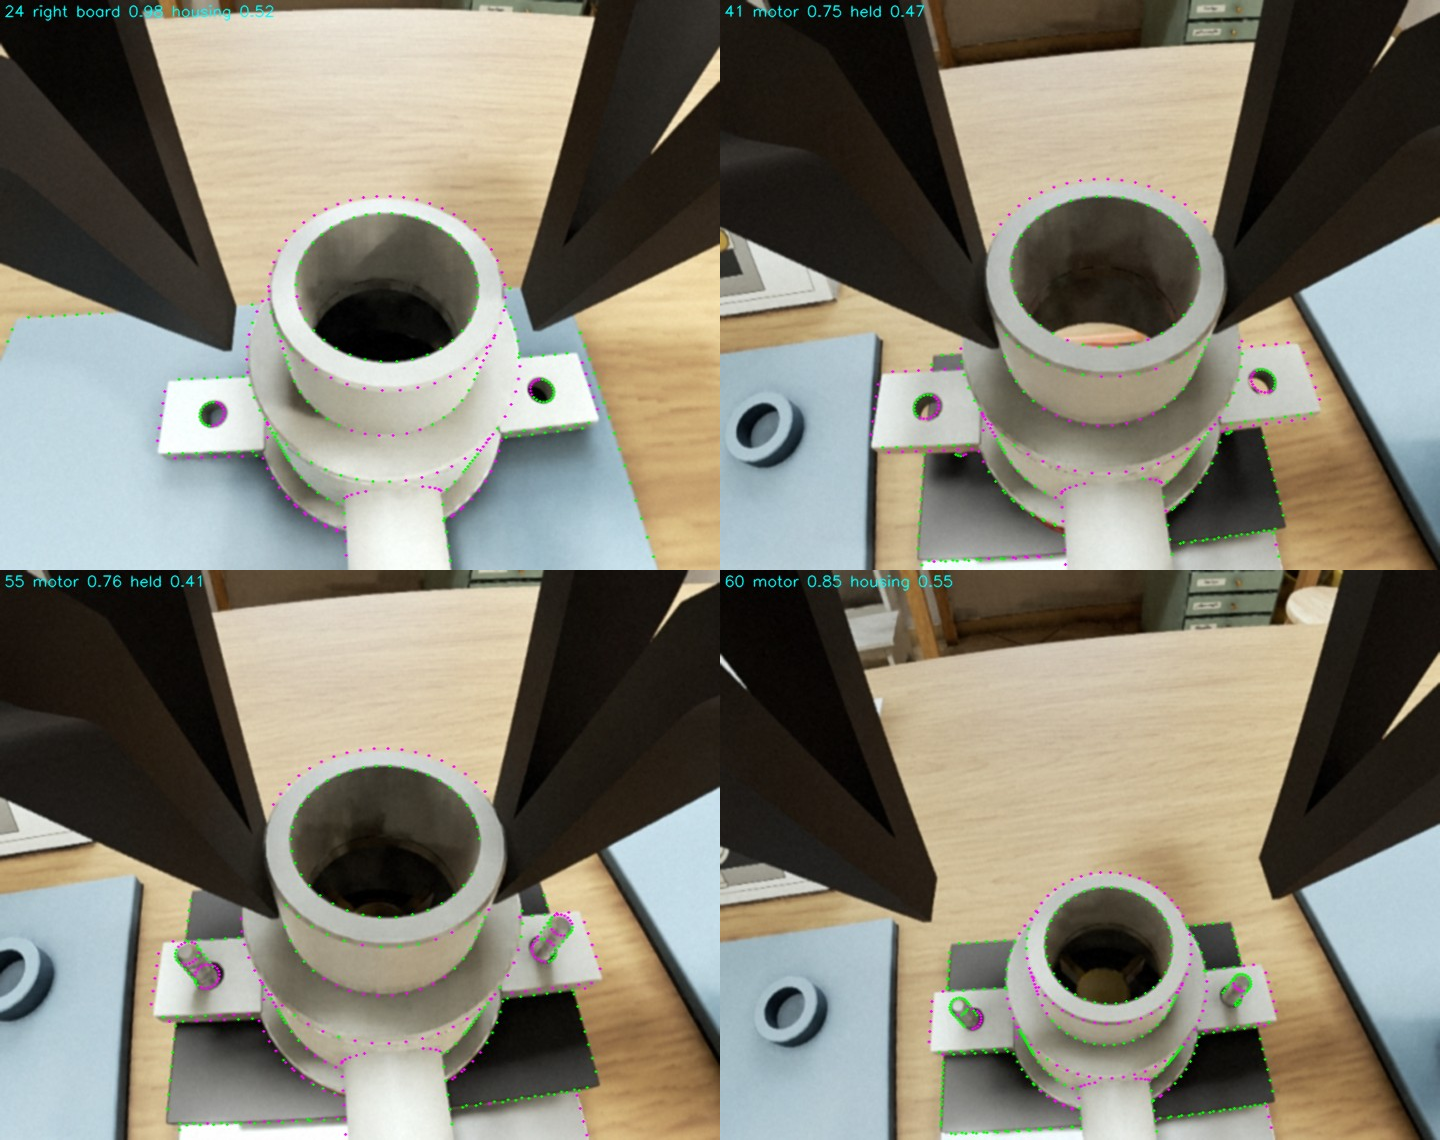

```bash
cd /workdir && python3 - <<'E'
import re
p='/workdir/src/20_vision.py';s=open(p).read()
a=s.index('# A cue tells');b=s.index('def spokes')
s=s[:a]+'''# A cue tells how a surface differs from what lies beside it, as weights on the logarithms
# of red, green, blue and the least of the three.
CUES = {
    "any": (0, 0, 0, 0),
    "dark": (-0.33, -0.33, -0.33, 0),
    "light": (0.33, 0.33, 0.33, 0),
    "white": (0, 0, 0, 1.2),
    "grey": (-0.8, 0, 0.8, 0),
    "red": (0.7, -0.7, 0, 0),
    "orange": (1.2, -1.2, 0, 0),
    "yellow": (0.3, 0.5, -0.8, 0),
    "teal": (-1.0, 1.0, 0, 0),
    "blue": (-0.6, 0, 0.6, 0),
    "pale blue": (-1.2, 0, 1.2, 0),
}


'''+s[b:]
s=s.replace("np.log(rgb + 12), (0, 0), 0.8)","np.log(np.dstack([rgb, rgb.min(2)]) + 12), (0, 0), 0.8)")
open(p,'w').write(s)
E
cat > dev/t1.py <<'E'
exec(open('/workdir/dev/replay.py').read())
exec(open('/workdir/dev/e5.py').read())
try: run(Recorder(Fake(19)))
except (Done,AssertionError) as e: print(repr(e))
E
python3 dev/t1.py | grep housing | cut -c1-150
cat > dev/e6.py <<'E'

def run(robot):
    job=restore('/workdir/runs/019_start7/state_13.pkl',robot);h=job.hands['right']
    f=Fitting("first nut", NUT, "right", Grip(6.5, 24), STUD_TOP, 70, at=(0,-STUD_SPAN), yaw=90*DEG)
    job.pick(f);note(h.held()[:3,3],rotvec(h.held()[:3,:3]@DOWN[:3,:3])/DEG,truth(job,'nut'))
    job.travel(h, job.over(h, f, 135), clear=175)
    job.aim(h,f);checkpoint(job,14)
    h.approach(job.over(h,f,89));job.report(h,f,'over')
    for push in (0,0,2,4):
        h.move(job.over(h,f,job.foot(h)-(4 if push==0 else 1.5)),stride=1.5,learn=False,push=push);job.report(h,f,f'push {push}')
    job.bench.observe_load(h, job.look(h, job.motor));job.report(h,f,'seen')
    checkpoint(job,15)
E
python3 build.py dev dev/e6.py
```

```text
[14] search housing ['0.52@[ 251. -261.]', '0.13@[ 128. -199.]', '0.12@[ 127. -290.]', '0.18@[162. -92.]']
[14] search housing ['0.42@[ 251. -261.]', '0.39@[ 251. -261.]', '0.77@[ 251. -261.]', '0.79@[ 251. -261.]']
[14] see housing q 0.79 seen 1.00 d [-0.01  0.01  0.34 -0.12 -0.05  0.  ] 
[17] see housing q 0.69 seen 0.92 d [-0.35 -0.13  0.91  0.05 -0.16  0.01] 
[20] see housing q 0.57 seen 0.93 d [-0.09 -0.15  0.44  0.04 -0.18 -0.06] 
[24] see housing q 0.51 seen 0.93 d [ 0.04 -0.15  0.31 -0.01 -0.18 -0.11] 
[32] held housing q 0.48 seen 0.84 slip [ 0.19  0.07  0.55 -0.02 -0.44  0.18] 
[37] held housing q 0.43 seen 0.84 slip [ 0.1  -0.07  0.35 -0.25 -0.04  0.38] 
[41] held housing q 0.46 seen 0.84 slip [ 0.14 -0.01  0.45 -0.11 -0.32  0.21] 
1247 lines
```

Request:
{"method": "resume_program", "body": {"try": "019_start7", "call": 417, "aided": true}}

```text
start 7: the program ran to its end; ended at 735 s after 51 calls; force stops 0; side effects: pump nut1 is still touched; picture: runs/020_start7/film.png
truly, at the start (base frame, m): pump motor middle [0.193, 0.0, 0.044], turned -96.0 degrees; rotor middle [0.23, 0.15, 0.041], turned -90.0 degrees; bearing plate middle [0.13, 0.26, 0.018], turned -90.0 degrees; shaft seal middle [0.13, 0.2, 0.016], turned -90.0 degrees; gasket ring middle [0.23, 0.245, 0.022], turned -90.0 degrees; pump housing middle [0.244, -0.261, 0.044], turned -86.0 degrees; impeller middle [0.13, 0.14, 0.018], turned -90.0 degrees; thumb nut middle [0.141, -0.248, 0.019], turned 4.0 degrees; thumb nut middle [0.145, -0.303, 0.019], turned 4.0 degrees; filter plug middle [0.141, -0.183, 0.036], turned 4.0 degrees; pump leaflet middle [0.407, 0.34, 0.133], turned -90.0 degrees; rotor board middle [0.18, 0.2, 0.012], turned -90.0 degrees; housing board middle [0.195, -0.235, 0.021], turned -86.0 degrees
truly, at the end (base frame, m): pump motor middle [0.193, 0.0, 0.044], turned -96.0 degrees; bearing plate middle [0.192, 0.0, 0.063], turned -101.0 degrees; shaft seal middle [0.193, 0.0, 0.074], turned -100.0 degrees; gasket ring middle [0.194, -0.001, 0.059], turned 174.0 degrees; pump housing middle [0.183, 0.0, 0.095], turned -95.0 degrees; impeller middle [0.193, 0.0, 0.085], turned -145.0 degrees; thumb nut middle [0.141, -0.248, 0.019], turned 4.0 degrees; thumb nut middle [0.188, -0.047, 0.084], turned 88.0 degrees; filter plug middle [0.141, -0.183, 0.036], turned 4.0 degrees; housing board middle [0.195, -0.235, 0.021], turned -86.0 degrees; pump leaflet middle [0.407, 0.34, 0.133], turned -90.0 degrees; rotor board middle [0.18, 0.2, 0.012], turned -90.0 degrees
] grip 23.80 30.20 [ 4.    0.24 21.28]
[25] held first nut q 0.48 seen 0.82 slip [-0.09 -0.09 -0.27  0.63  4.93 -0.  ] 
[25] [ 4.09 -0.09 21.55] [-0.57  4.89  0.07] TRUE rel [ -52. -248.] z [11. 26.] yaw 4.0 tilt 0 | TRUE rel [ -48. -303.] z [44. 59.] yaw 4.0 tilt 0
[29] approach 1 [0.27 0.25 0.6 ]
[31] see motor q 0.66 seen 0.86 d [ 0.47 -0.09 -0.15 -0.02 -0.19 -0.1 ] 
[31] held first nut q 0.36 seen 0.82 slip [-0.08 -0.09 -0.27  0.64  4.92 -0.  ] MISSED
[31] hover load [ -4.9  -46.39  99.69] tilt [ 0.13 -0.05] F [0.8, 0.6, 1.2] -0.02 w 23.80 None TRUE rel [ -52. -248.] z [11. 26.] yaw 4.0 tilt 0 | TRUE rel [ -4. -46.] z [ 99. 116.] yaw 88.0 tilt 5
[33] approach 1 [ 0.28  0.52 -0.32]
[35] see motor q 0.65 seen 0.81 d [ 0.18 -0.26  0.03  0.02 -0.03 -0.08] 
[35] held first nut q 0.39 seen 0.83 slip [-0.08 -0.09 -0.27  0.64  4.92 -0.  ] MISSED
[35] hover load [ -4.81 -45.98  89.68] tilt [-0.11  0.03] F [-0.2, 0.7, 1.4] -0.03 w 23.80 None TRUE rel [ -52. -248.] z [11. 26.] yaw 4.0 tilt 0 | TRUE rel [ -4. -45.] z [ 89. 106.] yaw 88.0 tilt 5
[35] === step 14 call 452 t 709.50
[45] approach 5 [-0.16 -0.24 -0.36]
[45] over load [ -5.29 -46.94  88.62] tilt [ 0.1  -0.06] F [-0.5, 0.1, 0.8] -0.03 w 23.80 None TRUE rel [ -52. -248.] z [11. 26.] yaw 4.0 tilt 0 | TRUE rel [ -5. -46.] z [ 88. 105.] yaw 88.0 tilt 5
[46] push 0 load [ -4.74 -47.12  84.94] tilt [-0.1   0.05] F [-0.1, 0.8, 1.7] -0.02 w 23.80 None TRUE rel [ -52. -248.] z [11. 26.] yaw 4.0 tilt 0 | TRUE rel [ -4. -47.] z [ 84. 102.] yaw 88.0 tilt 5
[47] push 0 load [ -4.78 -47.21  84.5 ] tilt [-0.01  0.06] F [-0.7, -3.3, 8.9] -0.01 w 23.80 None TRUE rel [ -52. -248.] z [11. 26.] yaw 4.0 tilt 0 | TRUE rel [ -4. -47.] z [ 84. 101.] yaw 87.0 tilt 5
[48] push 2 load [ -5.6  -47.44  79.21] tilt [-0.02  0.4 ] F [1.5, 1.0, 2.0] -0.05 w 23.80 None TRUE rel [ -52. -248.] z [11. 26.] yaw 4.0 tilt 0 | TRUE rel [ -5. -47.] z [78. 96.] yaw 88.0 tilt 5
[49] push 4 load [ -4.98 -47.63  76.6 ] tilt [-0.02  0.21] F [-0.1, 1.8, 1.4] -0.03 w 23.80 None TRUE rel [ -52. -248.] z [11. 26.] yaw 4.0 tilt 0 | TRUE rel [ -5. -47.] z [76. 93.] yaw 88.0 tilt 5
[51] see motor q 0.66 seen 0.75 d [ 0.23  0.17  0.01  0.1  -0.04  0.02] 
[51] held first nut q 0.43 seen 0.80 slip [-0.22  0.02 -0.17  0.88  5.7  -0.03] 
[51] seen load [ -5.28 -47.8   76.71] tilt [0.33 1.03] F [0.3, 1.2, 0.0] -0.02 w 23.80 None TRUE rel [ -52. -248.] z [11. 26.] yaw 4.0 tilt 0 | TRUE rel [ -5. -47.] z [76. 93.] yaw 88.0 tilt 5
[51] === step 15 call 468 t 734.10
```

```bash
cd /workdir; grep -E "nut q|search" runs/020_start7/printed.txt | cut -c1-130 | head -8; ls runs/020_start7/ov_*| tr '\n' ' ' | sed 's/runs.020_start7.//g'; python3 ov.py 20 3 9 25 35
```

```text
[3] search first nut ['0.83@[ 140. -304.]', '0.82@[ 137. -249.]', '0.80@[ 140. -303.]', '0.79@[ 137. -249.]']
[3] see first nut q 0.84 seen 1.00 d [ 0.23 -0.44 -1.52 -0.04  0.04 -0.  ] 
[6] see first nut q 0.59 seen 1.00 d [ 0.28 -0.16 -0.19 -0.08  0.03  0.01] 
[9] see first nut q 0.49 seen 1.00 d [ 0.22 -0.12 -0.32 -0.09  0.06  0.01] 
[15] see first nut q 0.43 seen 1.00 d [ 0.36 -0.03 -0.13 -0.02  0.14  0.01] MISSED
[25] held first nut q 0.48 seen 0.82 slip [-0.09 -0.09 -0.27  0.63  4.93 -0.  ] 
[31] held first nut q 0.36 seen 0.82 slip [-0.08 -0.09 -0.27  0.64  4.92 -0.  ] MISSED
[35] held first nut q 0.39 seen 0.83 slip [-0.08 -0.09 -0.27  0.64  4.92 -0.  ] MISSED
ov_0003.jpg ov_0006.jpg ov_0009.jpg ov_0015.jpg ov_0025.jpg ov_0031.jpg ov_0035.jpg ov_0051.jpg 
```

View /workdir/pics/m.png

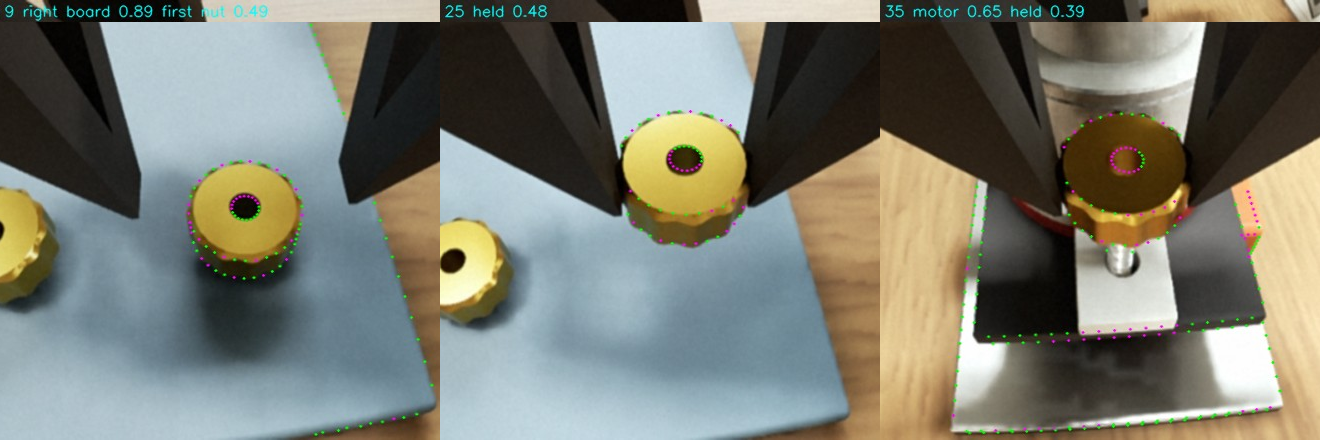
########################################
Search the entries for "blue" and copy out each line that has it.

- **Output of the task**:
# of red, green, blue and the least of the three.
    "blue": (-0.6, 0, 0.6, 0),
    "pale blue": (-1.2, 0, 1.2, 0),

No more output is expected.